„Jungs fürchten um ihr Ansehen“

Jungen sollten mehr Frauenberufe wählen, fordert Girls’-Day-Koordinatorin Rieken

INGRID RIEKEN, 54, organisiert den „Zukunftstag für Mädchen und Jungen“ in Niedersachsen.

taz: Heute findet der siebte Girls’ Day statt, der Schülerinnen für Männerberufe begeistern soll. Sie veranstalten seit 2006 in Niedersachsen parallel einen „Zukunftstag für Mädchen und Jungen“. Brauchen wir auch einen „Boys’ Day“?

Ingrid Rieken: Auch die Jungen sollen an die sogenannten Frauenberufe herangeführt werden. Unser Ziel ist es, die sozialen und kommunikativen Kompetenzen der Jungen zu erweitern. Beim Zukunftstag achten wir deshalb darauf, dass die Jungen wirklich in typische Frauenberufe, etwa im Bereich Pflege und Erziehung, gehen.

Warum sind dort bisher so wenige Männer zu finden?

Da spielen Männlichkeitsbilder eine entscheidende Rolle. Man fürchtet um sein soziales Ansehen und seinen Status. Als Arzthelfer oder Sekretär entspricht man eben nicht dem männlichen Rollenbild. Viele Männer sehen sich immer noch als potenzielle Alleinernährer ihrer Familie – und sogenannte Frauenberufe sind nun mal oft sehr viel schlechter bezahlt.

Wie kann man diese Berufe für Jungen attraktiver machen?

Wenn erst mal mehr Männer in diesen Berufen beschäftigt sind, könnte sich auch das Bild davon verändern. In der Geschichte haben sich schon viele Berufe vom Frauen- zum Männerberuf und umgekehrt gewandelt. Schriftsetzer und Sekretär waren früher eindeutig Männerberufe.
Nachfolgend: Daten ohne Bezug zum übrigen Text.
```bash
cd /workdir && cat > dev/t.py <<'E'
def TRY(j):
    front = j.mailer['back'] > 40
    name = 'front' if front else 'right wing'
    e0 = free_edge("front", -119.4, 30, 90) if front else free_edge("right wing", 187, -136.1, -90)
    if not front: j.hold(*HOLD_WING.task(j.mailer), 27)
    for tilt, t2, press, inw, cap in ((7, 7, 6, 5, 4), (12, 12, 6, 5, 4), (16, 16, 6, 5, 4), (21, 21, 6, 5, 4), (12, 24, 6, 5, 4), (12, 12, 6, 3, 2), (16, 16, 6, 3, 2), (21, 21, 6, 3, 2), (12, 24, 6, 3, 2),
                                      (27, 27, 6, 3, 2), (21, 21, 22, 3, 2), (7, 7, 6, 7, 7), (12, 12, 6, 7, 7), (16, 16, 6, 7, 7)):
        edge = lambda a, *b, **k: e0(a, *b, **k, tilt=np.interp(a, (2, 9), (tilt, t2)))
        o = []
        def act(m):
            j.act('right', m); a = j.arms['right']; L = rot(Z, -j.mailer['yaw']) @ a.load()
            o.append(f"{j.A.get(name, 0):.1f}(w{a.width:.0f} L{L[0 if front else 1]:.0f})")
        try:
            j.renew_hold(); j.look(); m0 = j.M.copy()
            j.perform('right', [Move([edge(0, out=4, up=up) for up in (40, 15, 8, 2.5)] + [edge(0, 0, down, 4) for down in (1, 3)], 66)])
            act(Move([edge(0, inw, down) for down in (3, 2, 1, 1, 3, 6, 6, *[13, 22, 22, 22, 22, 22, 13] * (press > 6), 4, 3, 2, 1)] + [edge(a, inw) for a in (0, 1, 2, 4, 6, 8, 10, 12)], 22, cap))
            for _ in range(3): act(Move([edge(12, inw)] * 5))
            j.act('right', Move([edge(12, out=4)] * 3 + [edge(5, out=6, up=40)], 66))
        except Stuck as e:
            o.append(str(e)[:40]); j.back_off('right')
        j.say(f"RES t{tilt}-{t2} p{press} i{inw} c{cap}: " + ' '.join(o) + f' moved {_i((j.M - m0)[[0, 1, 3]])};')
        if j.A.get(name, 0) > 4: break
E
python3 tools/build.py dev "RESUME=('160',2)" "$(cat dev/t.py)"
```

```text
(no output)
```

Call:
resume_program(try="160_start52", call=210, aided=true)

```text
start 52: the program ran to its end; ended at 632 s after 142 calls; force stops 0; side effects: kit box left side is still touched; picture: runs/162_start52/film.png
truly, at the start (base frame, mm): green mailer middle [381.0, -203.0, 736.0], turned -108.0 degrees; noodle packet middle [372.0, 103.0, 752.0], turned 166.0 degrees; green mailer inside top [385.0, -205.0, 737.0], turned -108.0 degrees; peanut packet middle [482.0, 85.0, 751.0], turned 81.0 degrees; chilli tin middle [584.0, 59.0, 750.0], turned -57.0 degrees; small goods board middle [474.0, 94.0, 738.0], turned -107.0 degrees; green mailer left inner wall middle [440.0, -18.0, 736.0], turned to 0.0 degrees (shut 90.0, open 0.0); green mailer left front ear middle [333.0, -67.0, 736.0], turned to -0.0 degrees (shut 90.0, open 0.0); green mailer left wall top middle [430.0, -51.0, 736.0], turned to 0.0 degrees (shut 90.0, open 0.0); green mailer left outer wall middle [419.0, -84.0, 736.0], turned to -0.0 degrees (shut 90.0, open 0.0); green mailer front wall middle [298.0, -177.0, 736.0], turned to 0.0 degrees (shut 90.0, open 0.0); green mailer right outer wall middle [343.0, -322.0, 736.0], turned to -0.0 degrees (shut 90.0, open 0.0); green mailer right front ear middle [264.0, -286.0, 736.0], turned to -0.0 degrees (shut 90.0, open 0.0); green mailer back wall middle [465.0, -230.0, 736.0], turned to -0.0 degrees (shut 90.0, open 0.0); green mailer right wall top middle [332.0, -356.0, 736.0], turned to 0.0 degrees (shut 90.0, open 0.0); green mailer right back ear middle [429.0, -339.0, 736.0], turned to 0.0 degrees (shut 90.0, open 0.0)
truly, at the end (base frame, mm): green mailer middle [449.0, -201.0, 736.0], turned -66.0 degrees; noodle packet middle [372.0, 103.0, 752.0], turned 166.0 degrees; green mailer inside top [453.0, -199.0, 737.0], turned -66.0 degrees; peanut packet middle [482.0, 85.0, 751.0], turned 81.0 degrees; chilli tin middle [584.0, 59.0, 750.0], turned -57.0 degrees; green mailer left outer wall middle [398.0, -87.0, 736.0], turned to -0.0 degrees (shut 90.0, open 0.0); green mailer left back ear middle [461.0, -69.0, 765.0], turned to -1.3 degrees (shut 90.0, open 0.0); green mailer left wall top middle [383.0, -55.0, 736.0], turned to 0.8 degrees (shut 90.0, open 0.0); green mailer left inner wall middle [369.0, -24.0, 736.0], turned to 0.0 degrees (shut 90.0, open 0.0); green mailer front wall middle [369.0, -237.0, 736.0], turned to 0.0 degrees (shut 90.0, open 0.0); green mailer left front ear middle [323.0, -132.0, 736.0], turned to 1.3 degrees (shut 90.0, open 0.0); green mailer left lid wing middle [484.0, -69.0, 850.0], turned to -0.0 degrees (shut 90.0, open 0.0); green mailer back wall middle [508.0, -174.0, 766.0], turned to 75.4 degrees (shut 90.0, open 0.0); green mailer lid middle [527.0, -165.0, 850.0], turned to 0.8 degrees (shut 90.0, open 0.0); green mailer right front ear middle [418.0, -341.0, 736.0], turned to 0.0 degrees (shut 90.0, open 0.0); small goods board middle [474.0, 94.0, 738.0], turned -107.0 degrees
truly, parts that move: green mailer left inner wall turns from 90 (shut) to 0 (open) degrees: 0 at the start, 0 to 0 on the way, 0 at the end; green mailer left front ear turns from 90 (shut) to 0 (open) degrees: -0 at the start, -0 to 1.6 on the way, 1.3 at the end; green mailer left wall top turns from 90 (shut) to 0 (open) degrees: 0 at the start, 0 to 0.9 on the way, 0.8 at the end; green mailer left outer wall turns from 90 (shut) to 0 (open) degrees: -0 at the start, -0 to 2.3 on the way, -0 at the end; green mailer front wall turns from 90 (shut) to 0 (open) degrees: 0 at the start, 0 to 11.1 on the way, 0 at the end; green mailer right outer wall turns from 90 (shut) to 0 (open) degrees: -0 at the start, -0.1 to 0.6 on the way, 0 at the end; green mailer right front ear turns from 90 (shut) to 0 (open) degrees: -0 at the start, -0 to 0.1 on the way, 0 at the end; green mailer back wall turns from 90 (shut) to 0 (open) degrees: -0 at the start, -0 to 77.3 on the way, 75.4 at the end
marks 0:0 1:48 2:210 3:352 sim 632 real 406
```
Heute hat sich das komplett verändert.

Warum ist es denn überhaupt notwendig, dass sich mehr Männer für einen Frauenberuf entscheiden?

Ich glaube, dass viele Männer ihre Fähigkeiten nur begrenzt ausleben können, wenn sie sich nur auf männliche Berufe konzentrieren. Außerdem wird man im pflegerischen und erzieherischen Bereich in Zukunft ohne männliche Fachkräfte nicht mehr auskommen.

Gibt es für die Jungen ein ähnlich großes Angebot wie für Mädchen?

Ja, aber für Jungen haben wir nicht den gleichen Service wie mit der Aktionslandkarte auf der Girls’-Day-Website für Mädchen. Bei der Suche nach Betrieben sind die Jungen noch viel mehr auf sich gestellt. Auf unsere Homepage haben wir ein paar Angebote gestellt, aber vermitteln können wir nicht. Das muss sich erst noch herumsprechen.

Rund 7.500 Unternehmen beteiligen sich heute am bundesweiten „Girls’ Day“. Dabei sollen Mädchen ermuntert werden, in technische und handwerkliche Berufe hineinzuschnuppern. Nach Angaben der Koordinierungsstelle in Bielefeld gibt es in diesem Jahr rund 137.000 Plätze für die eintägige Hospitanz und damit so viele wie noch nie zuvor. Am beliebtesten seien Polizei, Bundeswehr und Universitäten. Der „Girls’ Day“ richtet sich an Schülerinnen der fünften bis zehnten Klassen. In Niedersachsen können beim „Zukunftstag für Jungen und Mädchen“ außerdem auch die Jungen in traditionelle Frauenberufe hineinschnuppern.DPA, TAZ

Was muss an den Schulen passieren, damit sich mehr Jungen für Frauenberufe begeistern?

Die Berufsberatungen an den Schulen müssen stärkeres Augenmerk auf die Themen „Lebensplanung“ und „Rollenbilder im Beruf“ legen. Außerdem benötigen wir mehr männliche Grundschullehrer – die Jungen brauchen männliche Vorbilder.